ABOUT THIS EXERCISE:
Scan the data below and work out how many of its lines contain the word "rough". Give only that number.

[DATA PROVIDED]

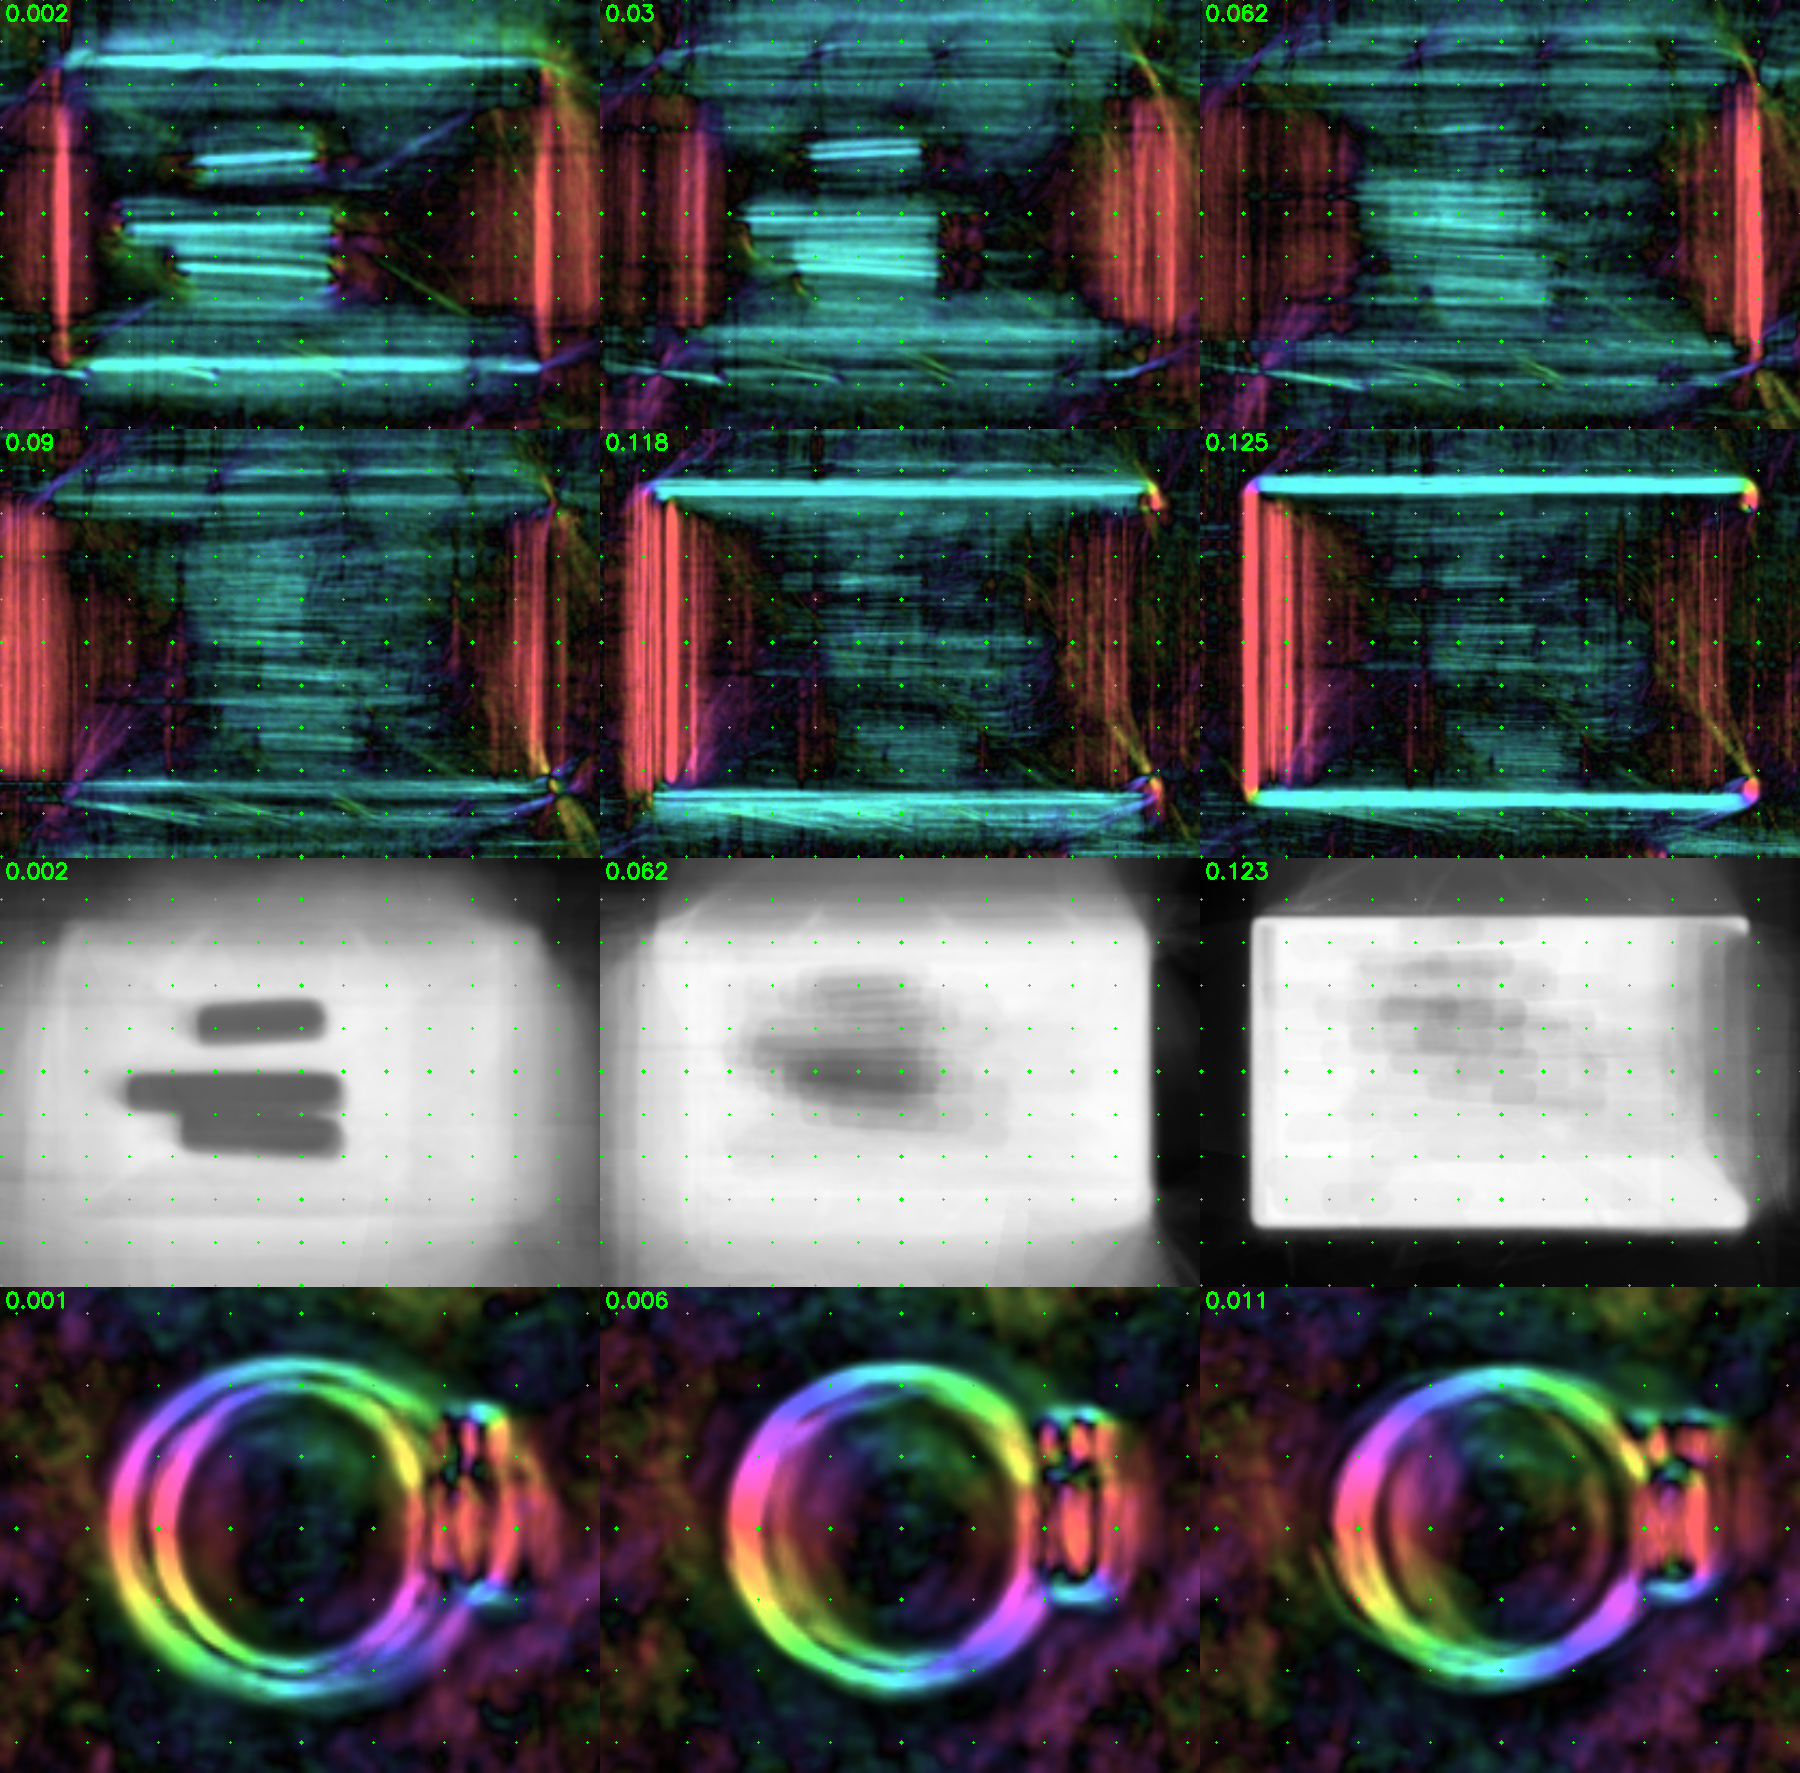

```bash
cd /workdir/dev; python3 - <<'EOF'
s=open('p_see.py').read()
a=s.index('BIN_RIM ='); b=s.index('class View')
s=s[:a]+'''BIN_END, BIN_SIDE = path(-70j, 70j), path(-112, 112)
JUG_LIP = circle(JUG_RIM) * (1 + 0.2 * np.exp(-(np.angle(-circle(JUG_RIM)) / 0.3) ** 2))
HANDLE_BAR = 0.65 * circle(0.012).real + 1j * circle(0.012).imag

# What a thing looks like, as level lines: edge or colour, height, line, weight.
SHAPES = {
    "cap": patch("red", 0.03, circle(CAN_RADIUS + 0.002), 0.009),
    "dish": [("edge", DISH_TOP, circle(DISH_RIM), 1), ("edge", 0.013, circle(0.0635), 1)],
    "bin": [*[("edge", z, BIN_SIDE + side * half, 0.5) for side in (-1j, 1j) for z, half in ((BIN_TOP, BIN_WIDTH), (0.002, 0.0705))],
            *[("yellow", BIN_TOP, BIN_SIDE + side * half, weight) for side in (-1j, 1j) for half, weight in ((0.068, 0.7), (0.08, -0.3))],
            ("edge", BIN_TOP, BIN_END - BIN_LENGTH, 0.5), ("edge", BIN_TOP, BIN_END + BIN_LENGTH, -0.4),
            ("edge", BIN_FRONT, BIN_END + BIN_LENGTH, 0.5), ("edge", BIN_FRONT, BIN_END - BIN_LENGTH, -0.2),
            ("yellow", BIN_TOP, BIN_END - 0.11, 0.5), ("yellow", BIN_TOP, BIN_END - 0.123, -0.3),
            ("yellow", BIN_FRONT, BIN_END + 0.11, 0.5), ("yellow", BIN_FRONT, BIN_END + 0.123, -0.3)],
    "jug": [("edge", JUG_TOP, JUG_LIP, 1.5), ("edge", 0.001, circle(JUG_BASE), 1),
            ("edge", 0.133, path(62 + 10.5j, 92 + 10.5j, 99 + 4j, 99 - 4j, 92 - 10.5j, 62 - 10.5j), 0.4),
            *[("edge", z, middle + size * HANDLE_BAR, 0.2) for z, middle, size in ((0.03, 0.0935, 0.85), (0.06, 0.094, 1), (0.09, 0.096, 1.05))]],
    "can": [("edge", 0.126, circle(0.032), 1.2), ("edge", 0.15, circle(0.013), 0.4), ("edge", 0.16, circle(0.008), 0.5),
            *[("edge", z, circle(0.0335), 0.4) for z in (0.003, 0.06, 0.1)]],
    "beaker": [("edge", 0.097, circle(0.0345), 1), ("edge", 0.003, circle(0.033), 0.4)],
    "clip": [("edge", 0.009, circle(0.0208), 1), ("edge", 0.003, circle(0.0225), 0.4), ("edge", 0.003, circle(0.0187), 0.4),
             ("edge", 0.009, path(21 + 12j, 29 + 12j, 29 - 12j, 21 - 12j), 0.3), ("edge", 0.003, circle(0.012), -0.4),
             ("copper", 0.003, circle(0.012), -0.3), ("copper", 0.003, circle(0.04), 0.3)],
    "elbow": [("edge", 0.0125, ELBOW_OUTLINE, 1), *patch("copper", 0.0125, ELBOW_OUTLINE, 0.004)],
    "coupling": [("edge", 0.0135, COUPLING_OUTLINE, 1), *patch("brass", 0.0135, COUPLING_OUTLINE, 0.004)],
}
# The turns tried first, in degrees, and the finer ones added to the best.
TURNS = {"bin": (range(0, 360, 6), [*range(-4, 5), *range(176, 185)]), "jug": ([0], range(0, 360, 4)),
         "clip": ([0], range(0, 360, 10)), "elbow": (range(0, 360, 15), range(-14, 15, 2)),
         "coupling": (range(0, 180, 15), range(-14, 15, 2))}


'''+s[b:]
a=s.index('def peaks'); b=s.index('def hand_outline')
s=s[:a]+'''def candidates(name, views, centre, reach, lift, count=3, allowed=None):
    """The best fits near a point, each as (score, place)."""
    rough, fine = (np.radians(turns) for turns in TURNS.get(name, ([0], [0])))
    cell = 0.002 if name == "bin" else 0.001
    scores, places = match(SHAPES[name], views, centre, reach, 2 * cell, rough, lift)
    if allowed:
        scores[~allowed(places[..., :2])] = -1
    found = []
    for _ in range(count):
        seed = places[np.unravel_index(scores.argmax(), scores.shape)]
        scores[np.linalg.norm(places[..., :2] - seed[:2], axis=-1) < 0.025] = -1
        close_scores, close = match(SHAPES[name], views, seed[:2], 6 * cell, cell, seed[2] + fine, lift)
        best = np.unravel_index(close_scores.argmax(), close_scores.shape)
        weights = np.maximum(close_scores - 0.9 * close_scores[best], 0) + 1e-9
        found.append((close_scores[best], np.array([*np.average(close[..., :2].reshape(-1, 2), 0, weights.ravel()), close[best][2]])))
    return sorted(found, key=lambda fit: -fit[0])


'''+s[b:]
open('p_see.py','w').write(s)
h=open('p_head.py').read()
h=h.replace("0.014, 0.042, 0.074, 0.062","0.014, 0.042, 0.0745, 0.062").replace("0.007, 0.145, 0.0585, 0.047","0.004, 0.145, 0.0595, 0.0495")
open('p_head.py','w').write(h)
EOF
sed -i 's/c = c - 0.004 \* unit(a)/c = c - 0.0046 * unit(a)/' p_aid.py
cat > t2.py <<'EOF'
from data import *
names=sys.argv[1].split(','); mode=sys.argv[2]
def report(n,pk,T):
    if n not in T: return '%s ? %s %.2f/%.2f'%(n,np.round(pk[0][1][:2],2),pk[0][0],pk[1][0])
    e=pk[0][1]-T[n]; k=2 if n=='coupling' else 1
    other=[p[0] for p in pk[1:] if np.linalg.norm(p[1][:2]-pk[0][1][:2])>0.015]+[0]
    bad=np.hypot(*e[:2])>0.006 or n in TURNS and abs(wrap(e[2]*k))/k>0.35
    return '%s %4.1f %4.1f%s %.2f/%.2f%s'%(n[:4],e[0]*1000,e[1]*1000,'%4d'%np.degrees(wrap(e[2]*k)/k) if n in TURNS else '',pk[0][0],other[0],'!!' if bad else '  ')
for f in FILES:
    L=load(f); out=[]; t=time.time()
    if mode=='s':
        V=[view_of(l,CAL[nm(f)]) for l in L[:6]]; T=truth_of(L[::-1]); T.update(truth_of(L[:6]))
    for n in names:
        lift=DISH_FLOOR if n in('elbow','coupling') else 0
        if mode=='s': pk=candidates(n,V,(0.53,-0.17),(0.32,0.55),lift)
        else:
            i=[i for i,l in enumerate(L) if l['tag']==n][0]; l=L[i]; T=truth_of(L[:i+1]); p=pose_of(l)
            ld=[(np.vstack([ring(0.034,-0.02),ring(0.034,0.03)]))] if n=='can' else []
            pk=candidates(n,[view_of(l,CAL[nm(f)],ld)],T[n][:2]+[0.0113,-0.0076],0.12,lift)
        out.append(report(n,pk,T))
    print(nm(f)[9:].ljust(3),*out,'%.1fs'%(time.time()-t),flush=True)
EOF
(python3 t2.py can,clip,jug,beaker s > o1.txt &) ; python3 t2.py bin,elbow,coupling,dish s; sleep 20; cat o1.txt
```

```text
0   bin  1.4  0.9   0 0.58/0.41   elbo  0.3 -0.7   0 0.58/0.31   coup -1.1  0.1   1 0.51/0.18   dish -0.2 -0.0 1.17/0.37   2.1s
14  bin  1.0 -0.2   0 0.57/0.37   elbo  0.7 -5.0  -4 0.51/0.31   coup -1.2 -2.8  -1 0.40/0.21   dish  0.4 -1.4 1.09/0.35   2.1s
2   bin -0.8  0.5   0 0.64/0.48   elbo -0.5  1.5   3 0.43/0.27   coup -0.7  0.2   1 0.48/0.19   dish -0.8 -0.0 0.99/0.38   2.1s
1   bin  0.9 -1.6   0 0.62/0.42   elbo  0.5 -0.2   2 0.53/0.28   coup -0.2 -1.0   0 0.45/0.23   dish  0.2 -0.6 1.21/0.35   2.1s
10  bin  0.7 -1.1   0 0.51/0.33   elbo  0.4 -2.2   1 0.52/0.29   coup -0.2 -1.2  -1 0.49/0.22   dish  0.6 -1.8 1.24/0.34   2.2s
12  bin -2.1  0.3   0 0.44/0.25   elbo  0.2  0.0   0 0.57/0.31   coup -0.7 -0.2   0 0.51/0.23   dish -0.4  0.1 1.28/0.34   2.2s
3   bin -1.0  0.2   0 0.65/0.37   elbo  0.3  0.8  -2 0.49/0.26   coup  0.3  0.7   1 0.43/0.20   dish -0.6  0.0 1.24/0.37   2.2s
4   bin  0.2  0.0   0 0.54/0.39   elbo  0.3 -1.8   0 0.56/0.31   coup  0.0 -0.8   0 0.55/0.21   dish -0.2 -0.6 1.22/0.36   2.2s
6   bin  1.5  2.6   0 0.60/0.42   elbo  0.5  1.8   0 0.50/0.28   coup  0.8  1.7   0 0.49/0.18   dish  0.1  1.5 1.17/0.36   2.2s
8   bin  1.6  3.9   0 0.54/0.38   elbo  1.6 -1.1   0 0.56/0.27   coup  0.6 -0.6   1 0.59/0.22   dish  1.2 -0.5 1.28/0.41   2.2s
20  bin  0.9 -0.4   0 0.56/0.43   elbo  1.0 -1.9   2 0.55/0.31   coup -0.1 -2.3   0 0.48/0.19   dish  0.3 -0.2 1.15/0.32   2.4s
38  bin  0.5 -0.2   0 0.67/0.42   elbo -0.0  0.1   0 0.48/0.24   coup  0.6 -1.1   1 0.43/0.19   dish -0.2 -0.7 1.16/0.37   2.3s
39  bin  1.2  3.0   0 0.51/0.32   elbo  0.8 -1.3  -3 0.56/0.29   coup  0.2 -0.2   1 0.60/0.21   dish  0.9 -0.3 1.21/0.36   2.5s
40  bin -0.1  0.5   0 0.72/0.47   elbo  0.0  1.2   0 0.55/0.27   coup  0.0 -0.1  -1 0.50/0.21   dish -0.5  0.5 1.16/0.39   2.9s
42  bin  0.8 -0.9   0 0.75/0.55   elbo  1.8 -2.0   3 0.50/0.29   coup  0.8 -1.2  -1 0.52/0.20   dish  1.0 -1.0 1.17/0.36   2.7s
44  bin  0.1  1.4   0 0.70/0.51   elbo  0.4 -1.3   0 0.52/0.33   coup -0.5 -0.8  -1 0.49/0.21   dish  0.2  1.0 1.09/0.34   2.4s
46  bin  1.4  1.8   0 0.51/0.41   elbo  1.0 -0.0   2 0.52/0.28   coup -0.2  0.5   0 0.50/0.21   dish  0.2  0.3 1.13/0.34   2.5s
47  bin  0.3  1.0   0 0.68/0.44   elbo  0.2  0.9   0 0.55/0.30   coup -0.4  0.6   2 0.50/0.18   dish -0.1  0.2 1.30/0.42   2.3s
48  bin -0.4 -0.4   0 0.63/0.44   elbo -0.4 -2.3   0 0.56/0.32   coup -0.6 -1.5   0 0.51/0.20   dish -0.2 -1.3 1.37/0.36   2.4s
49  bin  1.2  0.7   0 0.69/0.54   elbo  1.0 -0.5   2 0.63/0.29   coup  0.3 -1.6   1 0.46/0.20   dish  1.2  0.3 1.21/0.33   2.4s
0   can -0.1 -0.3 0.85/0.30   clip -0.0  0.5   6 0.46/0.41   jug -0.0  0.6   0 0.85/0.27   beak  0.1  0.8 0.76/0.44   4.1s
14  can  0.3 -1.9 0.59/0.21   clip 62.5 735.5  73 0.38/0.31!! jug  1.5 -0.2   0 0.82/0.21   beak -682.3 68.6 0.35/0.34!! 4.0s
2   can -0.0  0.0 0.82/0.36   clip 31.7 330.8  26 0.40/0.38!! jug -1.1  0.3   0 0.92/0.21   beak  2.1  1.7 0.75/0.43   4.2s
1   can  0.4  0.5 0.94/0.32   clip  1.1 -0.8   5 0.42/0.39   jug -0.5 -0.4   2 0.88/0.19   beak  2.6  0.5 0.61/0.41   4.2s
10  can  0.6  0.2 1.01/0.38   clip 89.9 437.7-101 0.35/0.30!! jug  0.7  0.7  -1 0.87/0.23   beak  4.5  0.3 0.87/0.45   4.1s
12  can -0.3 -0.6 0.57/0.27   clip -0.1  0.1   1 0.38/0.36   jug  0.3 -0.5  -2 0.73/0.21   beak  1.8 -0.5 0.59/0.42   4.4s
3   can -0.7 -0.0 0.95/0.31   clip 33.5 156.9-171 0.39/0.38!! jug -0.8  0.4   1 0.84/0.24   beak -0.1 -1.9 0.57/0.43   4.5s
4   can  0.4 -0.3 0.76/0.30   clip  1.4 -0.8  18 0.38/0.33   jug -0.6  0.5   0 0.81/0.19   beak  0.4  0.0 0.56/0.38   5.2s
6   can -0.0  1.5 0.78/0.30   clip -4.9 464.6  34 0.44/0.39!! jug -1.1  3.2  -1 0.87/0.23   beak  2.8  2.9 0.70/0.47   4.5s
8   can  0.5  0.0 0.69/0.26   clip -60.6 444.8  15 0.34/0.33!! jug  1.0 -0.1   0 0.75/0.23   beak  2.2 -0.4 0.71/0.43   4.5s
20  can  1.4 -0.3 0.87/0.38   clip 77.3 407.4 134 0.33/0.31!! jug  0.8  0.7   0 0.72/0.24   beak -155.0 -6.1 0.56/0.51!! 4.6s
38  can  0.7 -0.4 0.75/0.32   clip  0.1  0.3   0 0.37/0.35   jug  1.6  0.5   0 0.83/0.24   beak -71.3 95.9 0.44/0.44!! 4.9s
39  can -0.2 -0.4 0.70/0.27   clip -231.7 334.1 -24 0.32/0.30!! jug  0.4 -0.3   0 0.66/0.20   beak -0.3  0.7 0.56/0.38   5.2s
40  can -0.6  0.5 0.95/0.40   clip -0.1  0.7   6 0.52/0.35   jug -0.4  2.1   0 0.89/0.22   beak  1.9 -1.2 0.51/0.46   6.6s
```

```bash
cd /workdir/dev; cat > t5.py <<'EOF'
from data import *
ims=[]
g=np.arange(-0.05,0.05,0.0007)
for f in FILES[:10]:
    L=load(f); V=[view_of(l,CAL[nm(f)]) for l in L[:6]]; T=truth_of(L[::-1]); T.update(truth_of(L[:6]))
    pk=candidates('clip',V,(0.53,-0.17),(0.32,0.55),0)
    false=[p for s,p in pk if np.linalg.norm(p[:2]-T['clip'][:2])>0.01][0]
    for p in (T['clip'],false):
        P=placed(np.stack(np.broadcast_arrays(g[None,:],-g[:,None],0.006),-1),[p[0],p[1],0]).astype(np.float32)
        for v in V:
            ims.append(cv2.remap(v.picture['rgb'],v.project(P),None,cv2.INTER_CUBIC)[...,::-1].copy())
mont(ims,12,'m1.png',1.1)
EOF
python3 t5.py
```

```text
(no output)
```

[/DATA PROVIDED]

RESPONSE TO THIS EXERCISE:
2